For some he is an "outsider" and for some he is a popular figure, but to Manoj Tiwari, BJP candidate for North East Delhi constituency, these people are his "own". The Bhojpuri actor-turned politician is confident of writing a new chapter of development in this "neglected" constituency that has the highest concentration of migrants from eastern Uttar Pradesh and Bihar.
Needless to say, the singer and superstar of Bhojpuri cinema doesn't need an introduction in this area where huge hoardings of Tiwari, wearing lime green shirt, along with BJP prime ministerial candidate Narendra Modi announce his candidature from the constituency that was carved out of east Delhi in 2008, post the delimitation exercise.
In the absence of any motorcade or cavalcade swarming around the 41-year-old Tiwari, his star power is enough to attract local residents who smile, try to shake hands, shout and hoot the moment his BJP-poster adorned car passes by, and the actor reciprocates with equal warmth.

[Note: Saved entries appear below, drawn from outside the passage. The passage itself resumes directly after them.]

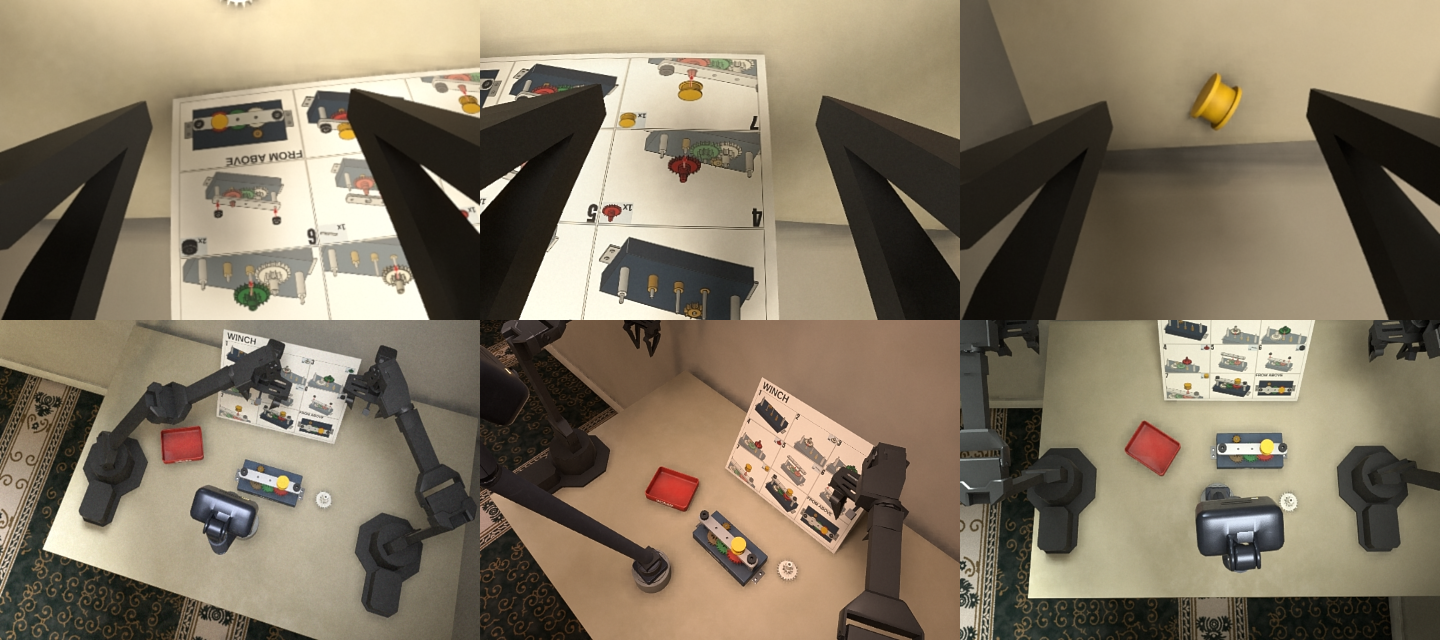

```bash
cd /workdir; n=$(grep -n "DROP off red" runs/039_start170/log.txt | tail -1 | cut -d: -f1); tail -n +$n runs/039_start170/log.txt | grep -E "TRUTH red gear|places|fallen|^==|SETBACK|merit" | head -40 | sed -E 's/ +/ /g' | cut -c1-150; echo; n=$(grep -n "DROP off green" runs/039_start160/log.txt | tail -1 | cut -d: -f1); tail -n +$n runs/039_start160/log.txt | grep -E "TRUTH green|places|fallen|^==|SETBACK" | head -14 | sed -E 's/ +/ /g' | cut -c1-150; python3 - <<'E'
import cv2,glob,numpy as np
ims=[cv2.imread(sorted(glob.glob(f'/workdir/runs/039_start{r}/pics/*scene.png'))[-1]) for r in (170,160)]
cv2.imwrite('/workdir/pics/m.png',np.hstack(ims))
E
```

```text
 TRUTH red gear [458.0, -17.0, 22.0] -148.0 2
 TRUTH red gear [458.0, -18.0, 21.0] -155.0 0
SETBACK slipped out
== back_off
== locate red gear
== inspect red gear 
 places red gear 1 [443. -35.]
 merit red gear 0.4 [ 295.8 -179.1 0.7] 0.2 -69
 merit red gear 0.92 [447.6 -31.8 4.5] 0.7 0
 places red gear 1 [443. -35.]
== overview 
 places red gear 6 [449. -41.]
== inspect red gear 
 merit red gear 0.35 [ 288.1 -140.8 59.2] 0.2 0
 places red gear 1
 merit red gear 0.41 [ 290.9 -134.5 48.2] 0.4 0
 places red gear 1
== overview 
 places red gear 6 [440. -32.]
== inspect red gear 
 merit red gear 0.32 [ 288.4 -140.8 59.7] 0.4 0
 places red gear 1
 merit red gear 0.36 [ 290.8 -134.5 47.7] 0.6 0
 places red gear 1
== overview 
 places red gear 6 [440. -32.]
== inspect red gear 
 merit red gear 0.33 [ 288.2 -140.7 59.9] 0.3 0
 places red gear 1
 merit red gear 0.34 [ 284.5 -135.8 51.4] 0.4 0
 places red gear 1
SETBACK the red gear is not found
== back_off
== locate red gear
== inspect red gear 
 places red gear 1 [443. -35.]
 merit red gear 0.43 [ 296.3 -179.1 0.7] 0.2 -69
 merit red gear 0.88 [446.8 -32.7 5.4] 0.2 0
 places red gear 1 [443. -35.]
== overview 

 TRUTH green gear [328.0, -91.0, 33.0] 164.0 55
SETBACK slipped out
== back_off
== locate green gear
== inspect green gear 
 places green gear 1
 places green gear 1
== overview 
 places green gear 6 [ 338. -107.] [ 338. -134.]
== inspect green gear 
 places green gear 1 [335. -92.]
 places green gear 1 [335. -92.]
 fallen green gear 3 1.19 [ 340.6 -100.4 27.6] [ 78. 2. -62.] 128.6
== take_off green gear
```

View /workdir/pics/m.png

"They are my own people and unfortunately this constituency has been getting step-motherly treatment from the previous government. I want to connect with them directly and not have any air of being a star while I campaign," a visibly-tired looking Tiwari told IANS en route to Timarpur Mandal where he had a road show scheduled.
"There is no government hospital, recreational park, school or colleges in North East Delhi. I would first like to focus on these issues and then take on issues like traffic jams, sewerage problem, public transportation and water and electricity," he added, saying he was ready to wear the "crown of thorns" to make their lives better.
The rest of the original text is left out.